The MPL/MPK safety lever is ambidextrous and, when in the “S” position, locks the bolt either forward or to the rear. Thomas B. Nelson’s The World’s Submachine Guns explains that the MP SMG is full-auto-only so there are only two selector positions, “S” and “F.” However, the MPLs and MPKs I have handled and fired have had a “semi-auto” setting as well. Nelson was writing about early prototypes of the MP SMGs, which may have initially only featured the two settings.

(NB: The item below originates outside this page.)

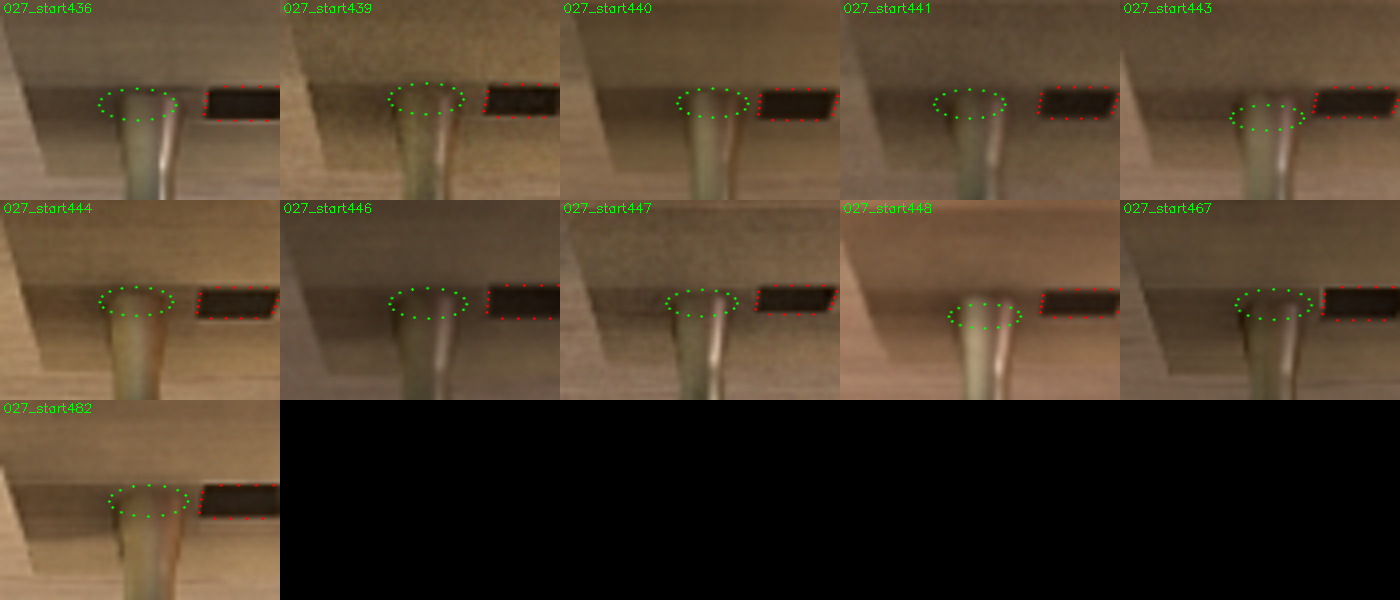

According to Nelson, the MPL/MPK’s stock could be folded to either the right or left side of the weapon. However, all of the production guns that I have encountered have a stock that folds only to the right. The ability to fold to either side would have been quite useful for security details, as the team leader, normally seated in the right front seat, could have the stock folded to the left, allowing him to quickly deploy it with his support hand (assuming he were right-handed) while exiting the vehicle. Other operators would also find the ability to deploy the stock from the left a bit faster. However, since the MPL/MPK, as produced, folded to the right, users adapted. I found it fastest for me to slap the stock with my shooting hand.
During World War II, the Germans had substantial experience in producing SMGs and assault rifles from stampings. This experience is carried over to the MP, which uses a stamping with an integral magazine housing for the receiver. The magazine is based on the proven Carl Gustaf design (Swedish K), which has a reputation for durability and reliability.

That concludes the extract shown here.